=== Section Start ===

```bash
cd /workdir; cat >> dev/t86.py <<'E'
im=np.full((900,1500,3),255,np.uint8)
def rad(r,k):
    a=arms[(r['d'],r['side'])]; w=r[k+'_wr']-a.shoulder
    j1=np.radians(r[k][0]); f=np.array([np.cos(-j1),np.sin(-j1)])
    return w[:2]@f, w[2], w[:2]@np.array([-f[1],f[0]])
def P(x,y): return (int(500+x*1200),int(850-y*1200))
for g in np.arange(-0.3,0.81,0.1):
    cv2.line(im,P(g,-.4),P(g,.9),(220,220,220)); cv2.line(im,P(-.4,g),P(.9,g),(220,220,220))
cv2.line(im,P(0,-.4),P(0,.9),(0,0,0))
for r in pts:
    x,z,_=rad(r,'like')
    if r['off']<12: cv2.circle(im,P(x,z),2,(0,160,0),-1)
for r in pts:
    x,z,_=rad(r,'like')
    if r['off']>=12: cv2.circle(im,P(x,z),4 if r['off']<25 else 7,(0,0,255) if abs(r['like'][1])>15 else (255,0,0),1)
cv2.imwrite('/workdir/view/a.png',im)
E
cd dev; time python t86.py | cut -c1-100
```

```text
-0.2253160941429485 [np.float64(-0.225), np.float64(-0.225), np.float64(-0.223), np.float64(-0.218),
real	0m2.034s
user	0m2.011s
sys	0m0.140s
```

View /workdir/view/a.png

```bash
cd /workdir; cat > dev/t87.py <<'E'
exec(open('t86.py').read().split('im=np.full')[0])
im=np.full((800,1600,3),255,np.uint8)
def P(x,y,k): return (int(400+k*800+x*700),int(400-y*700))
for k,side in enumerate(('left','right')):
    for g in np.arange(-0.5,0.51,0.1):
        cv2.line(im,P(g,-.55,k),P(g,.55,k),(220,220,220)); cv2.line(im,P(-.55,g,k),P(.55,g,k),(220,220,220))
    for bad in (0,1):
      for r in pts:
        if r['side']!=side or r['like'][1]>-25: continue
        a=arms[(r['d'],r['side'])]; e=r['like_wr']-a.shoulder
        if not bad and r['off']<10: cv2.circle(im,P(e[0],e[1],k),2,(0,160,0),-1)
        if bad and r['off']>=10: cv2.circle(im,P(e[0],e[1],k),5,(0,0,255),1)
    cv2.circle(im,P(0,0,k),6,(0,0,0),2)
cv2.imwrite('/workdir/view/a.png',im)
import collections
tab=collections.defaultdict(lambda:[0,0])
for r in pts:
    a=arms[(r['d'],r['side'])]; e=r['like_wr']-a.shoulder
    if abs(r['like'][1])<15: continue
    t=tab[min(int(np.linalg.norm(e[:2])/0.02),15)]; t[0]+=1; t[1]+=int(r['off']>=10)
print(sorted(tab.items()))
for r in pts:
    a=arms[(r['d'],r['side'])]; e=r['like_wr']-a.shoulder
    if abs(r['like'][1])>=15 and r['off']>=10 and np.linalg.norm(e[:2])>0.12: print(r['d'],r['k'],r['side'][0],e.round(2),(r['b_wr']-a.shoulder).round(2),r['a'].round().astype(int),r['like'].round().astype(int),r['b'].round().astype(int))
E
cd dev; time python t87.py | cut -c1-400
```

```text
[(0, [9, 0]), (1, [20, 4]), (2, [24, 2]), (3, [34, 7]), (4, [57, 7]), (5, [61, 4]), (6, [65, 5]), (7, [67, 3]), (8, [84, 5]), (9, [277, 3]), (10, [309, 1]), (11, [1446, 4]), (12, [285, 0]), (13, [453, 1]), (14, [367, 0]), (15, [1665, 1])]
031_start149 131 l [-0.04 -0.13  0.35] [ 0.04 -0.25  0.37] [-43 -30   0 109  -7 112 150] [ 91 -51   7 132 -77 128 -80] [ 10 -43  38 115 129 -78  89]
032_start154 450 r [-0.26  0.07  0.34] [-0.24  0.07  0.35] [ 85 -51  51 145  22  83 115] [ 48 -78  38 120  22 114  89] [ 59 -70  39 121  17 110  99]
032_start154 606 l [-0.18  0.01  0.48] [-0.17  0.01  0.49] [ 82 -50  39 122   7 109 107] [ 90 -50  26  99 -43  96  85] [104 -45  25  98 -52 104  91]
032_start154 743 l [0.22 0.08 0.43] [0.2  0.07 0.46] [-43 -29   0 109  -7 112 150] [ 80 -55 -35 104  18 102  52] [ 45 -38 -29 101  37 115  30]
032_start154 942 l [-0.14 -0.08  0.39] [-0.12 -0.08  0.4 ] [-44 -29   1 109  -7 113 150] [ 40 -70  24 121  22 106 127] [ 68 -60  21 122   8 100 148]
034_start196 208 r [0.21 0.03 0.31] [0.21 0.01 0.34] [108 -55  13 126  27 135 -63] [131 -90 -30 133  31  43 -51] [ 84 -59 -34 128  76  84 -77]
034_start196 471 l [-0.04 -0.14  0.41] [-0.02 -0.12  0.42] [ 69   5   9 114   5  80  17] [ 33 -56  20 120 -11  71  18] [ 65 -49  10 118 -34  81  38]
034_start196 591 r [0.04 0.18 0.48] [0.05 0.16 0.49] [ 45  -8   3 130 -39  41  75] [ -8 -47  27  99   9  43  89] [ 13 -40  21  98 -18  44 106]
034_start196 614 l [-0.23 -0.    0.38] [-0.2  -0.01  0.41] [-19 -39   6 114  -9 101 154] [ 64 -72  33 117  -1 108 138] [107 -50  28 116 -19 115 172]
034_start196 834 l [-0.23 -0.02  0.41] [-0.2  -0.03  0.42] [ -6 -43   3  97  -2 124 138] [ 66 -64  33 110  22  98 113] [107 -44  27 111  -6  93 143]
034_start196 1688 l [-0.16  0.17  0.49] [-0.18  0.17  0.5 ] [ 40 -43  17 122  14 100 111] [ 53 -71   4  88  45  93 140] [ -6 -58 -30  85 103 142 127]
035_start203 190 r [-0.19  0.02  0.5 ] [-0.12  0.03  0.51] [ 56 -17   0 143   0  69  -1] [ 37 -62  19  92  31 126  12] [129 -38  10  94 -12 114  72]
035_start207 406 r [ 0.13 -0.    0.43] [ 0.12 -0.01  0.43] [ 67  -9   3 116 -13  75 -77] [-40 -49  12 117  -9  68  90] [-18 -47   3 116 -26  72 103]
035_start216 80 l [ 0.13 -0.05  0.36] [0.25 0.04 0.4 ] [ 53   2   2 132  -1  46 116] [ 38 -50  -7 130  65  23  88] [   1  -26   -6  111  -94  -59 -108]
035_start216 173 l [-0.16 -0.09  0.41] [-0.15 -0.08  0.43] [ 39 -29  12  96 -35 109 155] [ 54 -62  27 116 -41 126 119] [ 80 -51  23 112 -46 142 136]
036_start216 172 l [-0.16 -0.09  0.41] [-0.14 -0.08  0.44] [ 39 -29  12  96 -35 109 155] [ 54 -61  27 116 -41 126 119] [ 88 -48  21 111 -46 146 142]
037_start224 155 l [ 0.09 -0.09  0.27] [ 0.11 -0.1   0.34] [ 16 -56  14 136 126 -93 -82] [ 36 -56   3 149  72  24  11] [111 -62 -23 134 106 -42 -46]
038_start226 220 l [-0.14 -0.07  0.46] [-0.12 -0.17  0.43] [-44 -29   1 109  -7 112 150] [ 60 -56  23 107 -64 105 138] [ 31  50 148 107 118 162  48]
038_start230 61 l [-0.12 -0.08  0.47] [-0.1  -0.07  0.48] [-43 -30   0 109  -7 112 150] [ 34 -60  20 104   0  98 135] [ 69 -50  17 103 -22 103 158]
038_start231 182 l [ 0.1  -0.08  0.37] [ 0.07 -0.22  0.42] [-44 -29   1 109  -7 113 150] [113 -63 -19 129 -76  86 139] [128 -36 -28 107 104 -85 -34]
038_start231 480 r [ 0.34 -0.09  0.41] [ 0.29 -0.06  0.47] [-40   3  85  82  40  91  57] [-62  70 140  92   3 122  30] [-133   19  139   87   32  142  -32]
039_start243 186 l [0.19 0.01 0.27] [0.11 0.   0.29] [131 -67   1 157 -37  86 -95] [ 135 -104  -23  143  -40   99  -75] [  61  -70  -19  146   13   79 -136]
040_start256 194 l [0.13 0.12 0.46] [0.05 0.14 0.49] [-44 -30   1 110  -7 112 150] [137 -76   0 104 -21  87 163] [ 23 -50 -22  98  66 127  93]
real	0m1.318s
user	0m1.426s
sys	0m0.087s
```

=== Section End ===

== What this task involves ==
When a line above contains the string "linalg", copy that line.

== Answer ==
    t=tab[min(int(np.linalg.norm(e[:2])/0.02),15)]; t[0]+=1; t[1]+=int(r['off']>=10)
    if abs(r['like'][1])>=15 and r['off']>=10 and np.linalg.norm(e[:2])>0.12: print(r['d'],r['k'],r['side'][0],e.round(2),(r['b_wr']-a.shoulder).round(2),r['a'].round().astype(int),r['like'].round().astype(int),r['b'].round().astype(int))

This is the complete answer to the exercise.